I'm a new ICU nurse, I've been on this unit for about 4 months. Last night I received an admission which kinda confused me.
Here's the info: (adjusted to protect his privacy)
28 y/o male, type 1 diabetic diagnosed as a child. N/V for about a week. When he arrived in the ER his blood sugar was 170-ish. Na 142, CO2 <10, Chloride 111, H+H wnl, but on the high end, Anion gap 21, elevated WBC, pH on ABG was 7.0, acetone level was high.
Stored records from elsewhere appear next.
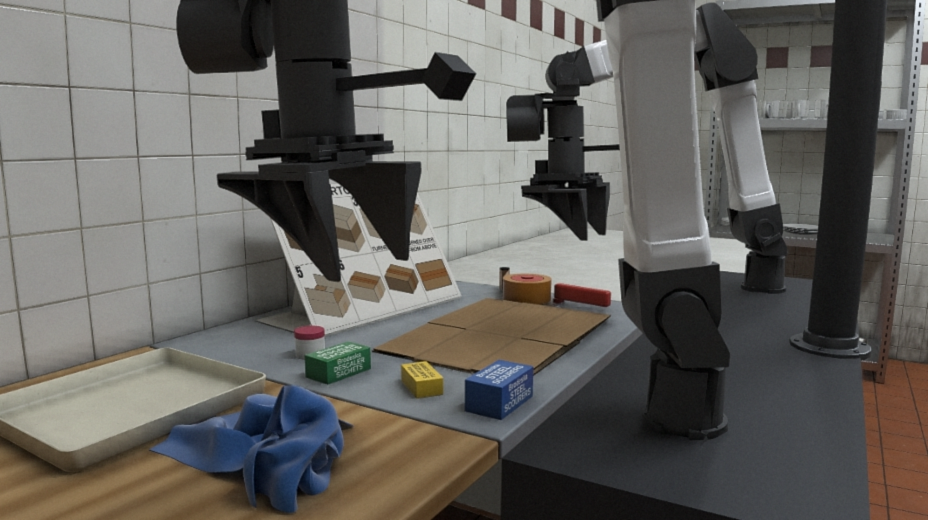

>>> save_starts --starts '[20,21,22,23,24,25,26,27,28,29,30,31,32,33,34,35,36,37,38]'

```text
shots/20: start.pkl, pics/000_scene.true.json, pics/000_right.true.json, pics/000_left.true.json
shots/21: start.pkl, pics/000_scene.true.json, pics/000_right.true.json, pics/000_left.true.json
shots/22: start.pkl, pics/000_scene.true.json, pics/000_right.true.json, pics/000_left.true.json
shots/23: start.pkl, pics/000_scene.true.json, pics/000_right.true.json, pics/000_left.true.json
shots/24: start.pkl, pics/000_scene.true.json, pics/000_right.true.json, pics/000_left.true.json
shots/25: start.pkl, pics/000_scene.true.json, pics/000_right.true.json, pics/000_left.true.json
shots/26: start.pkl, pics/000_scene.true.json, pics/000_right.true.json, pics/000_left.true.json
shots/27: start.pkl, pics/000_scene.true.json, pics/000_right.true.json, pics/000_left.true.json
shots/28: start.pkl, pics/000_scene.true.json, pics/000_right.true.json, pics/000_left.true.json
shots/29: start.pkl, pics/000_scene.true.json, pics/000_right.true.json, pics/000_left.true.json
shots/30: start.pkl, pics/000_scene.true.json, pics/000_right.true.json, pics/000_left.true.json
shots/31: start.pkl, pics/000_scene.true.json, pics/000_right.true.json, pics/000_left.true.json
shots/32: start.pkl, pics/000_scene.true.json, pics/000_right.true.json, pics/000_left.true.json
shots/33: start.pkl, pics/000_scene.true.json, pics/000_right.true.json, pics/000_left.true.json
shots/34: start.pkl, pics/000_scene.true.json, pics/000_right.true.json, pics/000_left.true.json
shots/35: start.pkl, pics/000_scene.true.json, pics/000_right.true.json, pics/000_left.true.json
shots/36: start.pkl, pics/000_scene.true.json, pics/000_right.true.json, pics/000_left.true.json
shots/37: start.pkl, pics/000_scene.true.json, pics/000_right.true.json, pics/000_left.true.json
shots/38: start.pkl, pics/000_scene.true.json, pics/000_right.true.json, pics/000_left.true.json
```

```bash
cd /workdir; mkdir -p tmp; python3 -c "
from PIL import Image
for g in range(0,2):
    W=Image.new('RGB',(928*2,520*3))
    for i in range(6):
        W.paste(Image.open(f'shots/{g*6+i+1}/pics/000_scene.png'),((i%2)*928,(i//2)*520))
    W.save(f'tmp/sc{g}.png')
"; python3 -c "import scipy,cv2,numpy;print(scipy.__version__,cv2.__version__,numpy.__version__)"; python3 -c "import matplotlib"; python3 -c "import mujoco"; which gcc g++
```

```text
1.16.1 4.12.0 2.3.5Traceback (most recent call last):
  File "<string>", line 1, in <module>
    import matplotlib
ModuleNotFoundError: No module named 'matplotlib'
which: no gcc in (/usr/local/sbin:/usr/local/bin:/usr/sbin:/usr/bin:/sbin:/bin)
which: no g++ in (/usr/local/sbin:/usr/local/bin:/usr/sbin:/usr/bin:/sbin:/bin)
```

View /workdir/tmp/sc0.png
Diagnosis was dehydration from the n/v and he was given 4L NS over about 3-4 hours. Checked another accucheck and his sugar was 350's. Orders were received for admission to the ICU and DKA protocol. He was started on an insulin gtt @ 9 units per hour, based on the weight based calculation built in to the protocol. 2 hours later, still in the ER, his sugar was 64. Anion gap was still 20. ER nurse turned off the insulin gtt and called the doc who didn't give any additional orders. She called me report and I paged the doc who told me to check an accucheck once he gets to the ICU and call him with the results. Upon admission to my unit, his sugar was 120. I received orders for D5 1/2NS @ 200, 1 amp D50, restart the insulin gtt @ 1 unit/ hr, check an accucheck in 1 hour, call with results. Needless to say, 1 hour later his blood sugar was nearly 400. The doc proceeded to ignore the titration formula on the protocol for the next 5 hours (during which time I charted my ass off, cya) until his accuchecks were back down to about 175. (once his sugars were down I managed to convince the doc to use the protocol for future titration) By the time I left his gap had decreased to 17 and pH on VBG was 7.24, acetone level was still positive.
My question is this: should we have been using the DKA protocol to correct this acidosis or is there another way to fix this? Obviously it was working, but it seemed as though we were putting him into DKA in order to correct the A portion of DKA...
Help! I'm confused!
Sep 25, '11
Sounds like starvation ketoacidosis. Poor intake for > 3 days, high gap, positive ketones, but normal blood glucose. I've personally never seen a DKA patient come in with an initial normal glucose. I have however seen starvation ketoacidosis where blood sugars were almost a non-issue and you were just cranking in fluids, D5 or D5/.45 later on for a glucose source and intracellular hydration.
You really didn't need the DKA protocol. You're going to give fluids and the pH would normalize itself over time, you didn't need to be mixing bicarb into the fluids or anything insane like that.